The reason? No Time. It gets a lot more complicated than it appears. People think you have a doctors office – no big deal. But there's all this paper behind the scenes. It gets really annoying, she says.

While the Peterborough Clinic, with its 40 physicians (about half are family doctors like Dr. Ferguson, the other half are specialists), looks like any other large clinic on the outside, it is the inside that appealed to Dr. Ferguson when she went searching for her first practice.

Just over a year ago, Dr. Ron Curtis, another family doctor in the clinic, helped spearhead a project that brought MediFile©, an integrated software program dedicated to the medical field, to the office. MediFile© was created by Edmonton-based Jonoke Software Development Inc. to help doctors control the paper chase. With it, they can send e-mail, write prescriptions, send referrals or examine what other doctors have written in a patient's chart without leaving the platform.

Office staff can also use the same system to schedule appointments or manage finances. "The information technology changes are coming. We just wanted a head start," says Dr. Curtis. "It takes a while at first, but the payback is tremendous."

Since Dr. Ferguson will be new to the clinic, she will not have to transfer all the paper data from years back. Instead, she will be starting fresh.

One of the main benefits of using MediFile© system, she says, is that it cuts down on duplicating work. Instead of writing a prescription on a pad for a patient, then copying that information into her own files to be sure she has a record of it, the e-system means she only types the information once. She then hands the signed printout to the patient and knows the information is stored on the system.

In the old days, if you were in a rush one day and you just wrote it on the pad and not your book, it was gone forever, she says.

It also means she has an easily accessible record of every medicine she has prescribed.

Moreover, pharmacists have a reason to rejoice as more doctors sign on to electronic programs. "No more illegible handwriting. I'm sure the pharmacists love it for that. Half the time I'm sure they don't know what drug to prescribe or how much because people's handwriting is so awful. [The program] makes it very standardized," Dr. Ferguson says.

Dr. Curtis, however, thinks the systems best aspect lies in its ability to help doctors track their patients. If your patient has diabetes, you can use the reminder services to know to call your patient after three months and say, 'How are you doing?' he says.

Another bonus, says Dr. Curtis, is the fact that every doctor who sees a particular patient adds to the same chart. So when a physician pulls up a chart before seeing a patient, he or she instantly know what everyone else has said about the patient in the past. Using the old system, coordinating charts could take as long as three weeks if another doctor had to put the notes in the mail. "Everyone's on the same page," he says. While the MediFile© system can take a long time to set up, there is another challenge doctors face when using it. Mainly, how to interact with patients when a computer sits in the same room – sometimes between patient and physician.

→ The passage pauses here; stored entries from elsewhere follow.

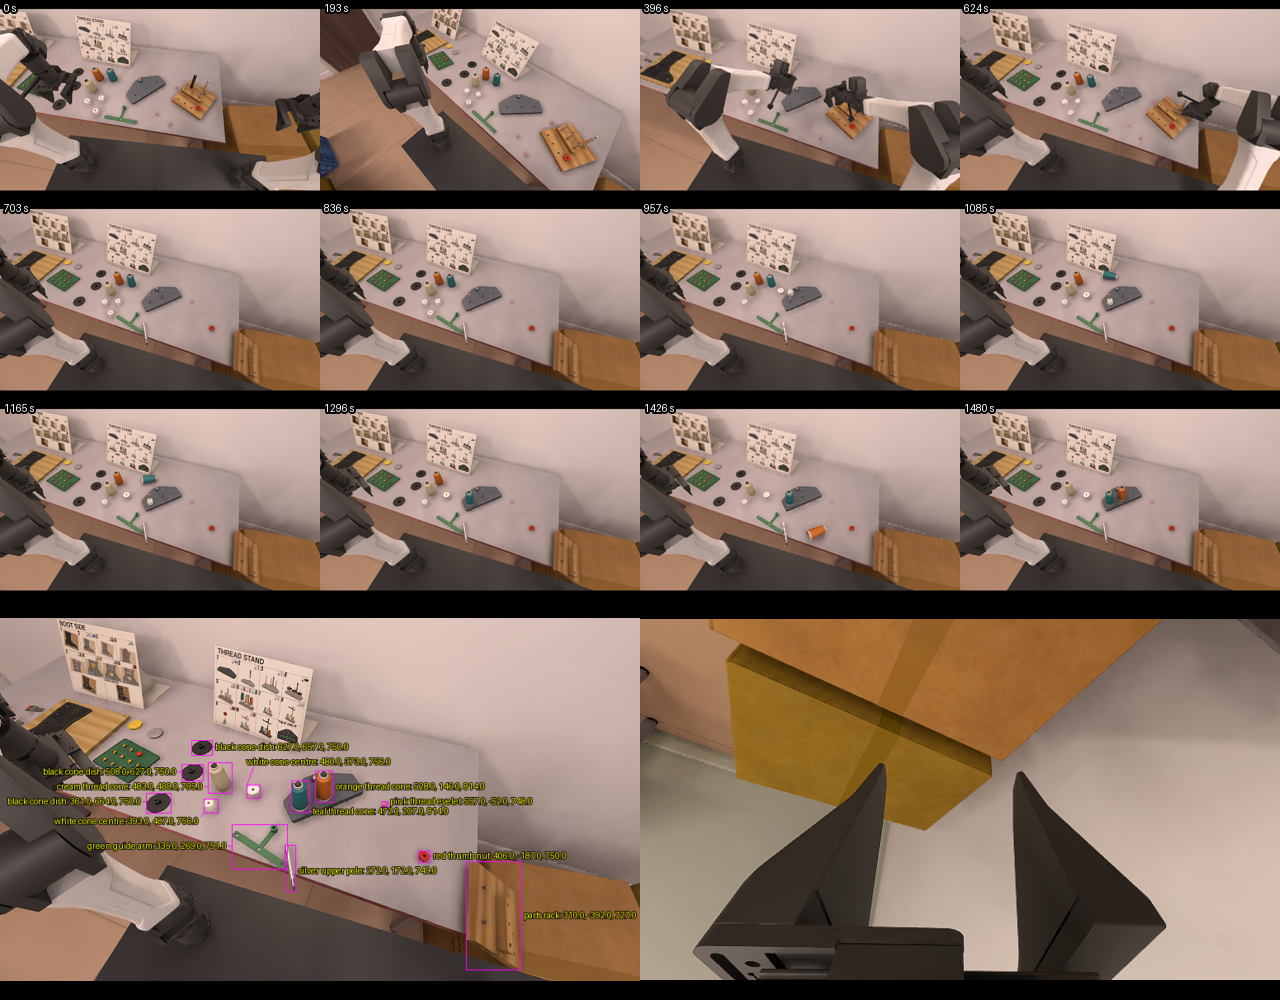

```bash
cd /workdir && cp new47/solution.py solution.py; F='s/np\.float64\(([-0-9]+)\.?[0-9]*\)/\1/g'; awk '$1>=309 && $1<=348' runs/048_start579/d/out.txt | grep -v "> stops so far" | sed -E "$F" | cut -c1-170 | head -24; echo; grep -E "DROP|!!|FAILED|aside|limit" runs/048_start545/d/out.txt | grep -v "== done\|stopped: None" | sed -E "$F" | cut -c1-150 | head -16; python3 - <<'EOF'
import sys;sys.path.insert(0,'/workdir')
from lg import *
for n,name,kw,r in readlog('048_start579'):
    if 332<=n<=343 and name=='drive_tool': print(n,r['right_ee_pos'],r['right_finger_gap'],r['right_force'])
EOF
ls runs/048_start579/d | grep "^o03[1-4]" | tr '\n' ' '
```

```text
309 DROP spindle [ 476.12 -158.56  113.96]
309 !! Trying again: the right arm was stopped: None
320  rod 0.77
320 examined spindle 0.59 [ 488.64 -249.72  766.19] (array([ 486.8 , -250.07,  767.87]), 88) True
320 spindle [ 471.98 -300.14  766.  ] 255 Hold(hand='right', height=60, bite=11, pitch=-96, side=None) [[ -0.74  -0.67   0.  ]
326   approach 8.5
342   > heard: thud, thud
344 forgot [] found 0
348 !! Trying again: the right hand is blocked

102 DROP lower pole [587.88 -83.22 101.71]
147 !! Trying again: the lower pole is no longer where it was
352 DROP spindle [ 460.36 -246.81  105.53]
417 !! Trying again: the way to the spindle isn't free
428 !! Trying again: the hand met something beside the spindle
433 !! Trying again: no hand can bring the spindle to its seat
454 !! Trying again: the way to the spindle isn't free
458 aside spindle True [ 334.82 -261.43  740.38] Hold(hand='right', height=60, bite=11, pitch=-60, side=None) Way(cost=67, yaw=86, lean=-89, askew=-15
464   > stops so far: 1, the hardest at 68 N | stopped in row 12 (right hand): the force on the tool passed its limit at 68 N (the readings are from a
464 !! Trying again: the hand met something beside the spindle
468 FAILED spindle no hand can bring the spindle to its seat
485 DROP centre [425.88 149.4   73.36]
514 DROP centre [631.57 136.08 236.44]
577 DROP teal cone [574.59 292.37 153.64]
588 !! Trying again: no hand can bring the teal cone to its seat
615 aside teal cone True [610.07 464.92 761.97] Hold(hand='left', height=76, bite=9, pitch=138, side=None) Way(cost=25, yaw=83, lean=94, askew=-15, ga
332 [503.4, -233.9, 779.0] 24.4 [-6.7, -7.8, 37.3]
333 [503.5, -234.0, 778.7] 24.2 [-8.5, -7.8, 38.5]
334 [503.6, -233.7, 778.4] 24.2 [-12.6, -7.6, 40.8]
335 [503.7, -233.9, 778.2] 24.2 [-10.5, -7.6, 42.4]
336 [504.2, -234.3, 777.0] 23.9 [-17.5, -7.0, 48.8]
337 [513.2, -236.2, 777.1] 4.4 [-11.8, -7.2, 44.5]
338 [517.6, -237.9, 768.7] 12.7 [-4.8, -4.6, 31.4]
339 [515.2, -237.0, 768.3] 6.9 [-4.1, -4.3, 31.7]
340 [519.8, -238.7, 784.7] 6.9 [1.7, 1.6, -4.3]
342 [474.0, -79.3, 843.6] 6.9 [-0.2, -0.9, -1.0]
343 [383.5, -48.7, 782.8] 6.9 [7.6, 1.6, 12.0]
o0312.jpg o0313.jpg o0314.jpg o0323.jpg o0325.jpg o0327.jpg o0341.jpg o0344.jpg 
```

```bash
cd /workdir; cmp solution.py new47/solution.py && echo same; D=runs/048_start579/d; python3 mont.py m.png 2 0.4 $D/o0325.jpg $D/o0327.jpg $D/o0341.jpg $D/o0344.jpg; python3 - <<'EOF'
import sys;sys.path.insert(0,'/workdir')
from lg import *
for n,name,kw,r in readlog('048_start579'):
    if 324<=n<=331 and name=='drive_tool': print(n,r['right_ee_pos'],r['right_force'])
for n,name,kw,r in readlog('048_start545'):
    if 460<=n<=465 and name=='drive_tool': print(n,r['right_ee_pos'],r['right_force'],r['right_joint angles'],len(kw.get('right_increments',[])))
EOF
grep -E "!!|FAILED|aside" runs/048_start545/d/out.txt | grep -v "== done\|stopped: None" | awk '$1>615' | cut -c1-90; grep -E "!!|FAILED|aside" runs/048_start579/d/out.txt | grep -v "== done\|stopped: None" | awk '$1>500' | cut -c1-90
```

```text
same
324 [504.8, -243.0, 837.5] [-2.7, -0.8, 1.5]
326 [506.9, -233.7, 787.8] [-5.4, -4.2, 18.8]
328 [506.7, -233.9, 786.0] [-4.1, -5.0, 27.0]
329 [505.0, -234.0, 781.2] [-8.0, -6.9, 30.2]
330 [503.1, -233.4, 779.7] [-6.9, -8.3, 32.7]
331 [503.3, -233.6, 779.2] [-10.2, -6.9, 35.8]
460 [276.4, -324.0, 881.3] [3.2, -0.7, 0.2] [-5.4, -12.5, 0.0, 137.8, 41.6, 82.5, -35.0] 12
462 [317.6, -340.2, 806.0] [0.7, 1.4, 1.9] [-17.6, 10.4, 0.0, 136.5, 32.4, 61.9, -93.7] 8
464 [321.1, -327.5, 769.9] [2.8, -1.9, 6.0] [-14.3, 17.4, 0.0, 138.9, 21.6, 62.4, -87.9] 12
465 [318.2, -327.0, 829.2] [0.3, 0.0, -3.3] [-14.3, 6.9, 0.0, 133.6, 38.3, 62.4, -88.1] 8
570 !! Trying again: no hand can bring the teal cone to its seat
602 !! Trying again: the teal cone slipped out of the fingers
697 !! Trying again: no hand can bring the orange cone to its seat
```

"You need to remember to look them in the eye and not at the computer screen," says Dr. Curtis. Still, shortening the paper trail is what draws Dr. Ferguson. She says that anything that can reduce the time doctors spend on paper-work over the long run is worth the time spent learning the system. After all, some doctors spend as much as one full day a week doing paperwork. Considering Peterborough's current family doctor shortage (it is estimated that 100,000 Peterborough residents do not have a family doctor), she knows she will be busy. "Spending a day on paperwork will not be an option. Most of us didn't go into medicine to do paperwork. So this is perfect because you still have to do it, but it just makes it that much quicker," she says.